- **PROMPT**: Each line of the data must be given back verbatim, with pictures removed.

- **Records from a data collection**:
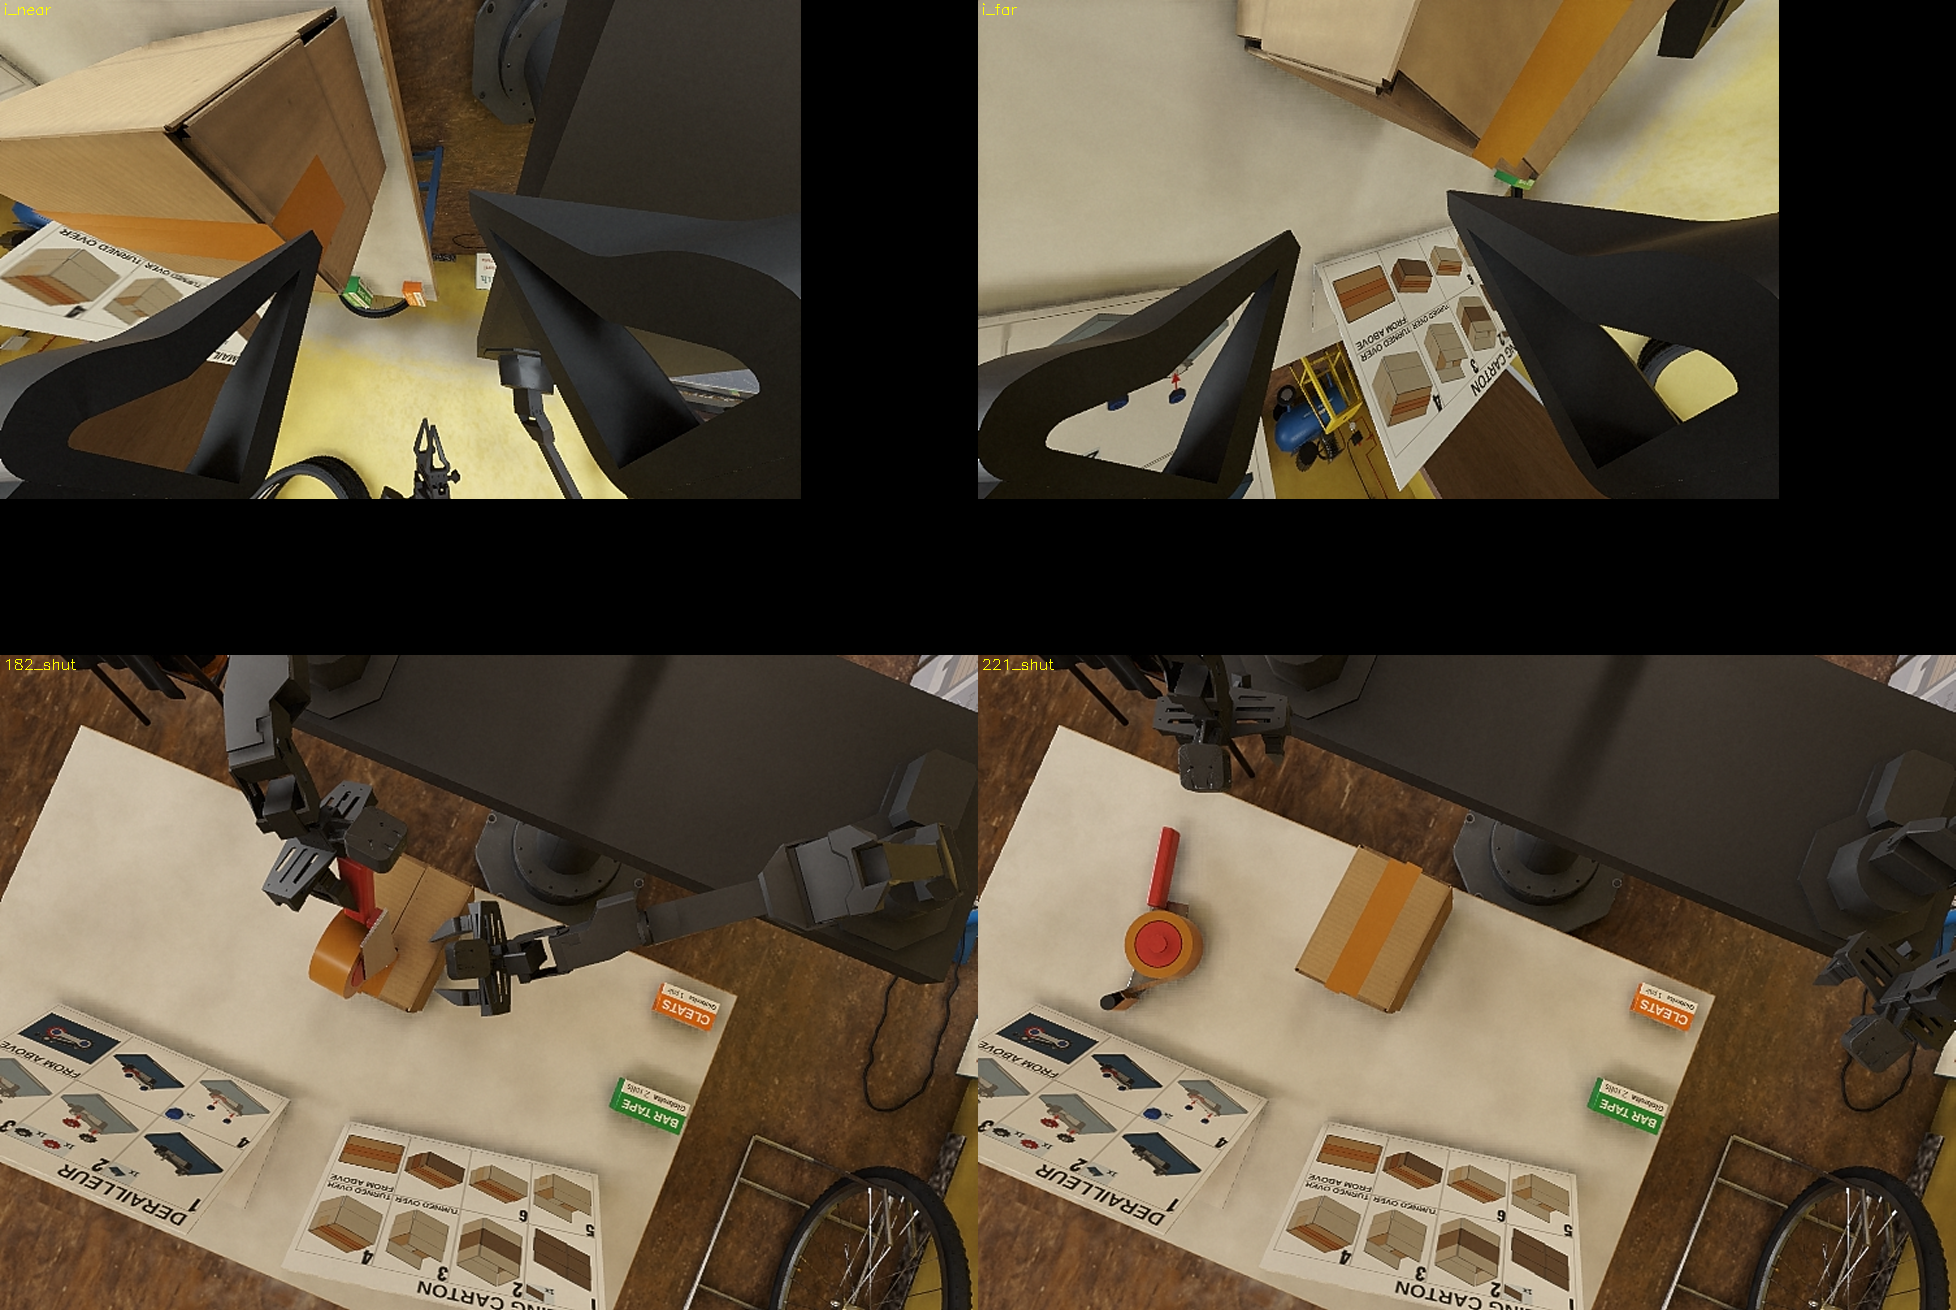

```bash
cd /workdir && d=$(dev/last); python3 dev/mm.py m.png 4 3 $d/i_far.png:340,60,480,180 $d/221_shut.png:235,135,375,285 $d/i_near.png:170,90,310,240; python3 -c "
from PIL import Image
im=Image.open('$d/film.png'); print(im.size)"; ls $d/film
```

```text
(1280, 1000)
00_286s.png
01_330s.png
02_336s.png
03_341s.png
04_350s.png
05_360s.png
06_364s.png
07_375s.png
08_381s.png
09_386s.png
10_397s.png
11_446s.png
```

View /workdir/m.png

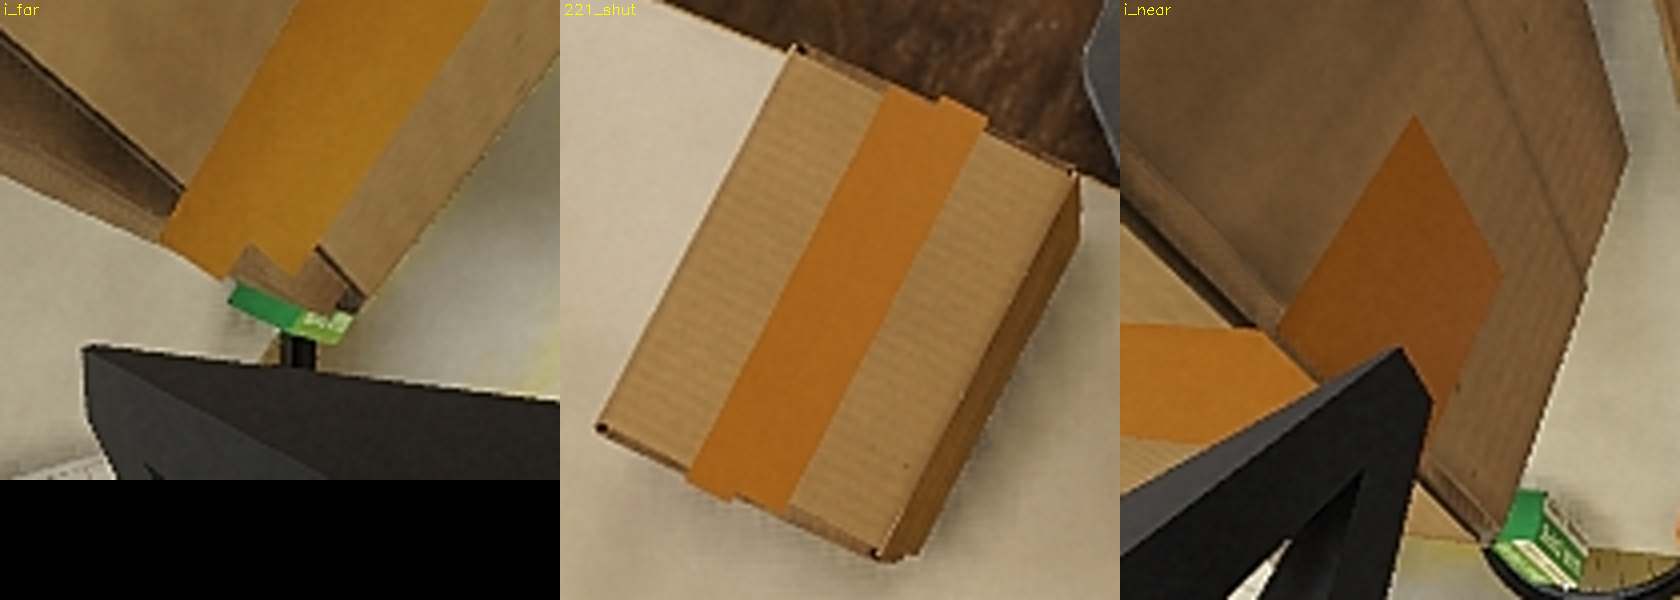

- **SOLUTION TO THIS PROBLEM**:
```bash
cd /workdir && d=$(dev/last); python3 dev/mm.py m.png 4 3 $d/i_far.png:340,60,480,180 $d/221_shut.png:235,135,375,285 $d/i_near.png:170,90,310,240; python3 -c "
from PIL import Image
im=Image.open('$d/film.png'); print(im.size)"; ls $d/film
```

```text
(1280, 1000)
00_286s.png
01_330s.png
02_336s.png
03_341s.png
04_350s.png
05_360s.png
06_364s.png
07_375s.png
08_381s.png
09_386s.png
10_397s.png
11_446s.png
```

View /workdir/m.png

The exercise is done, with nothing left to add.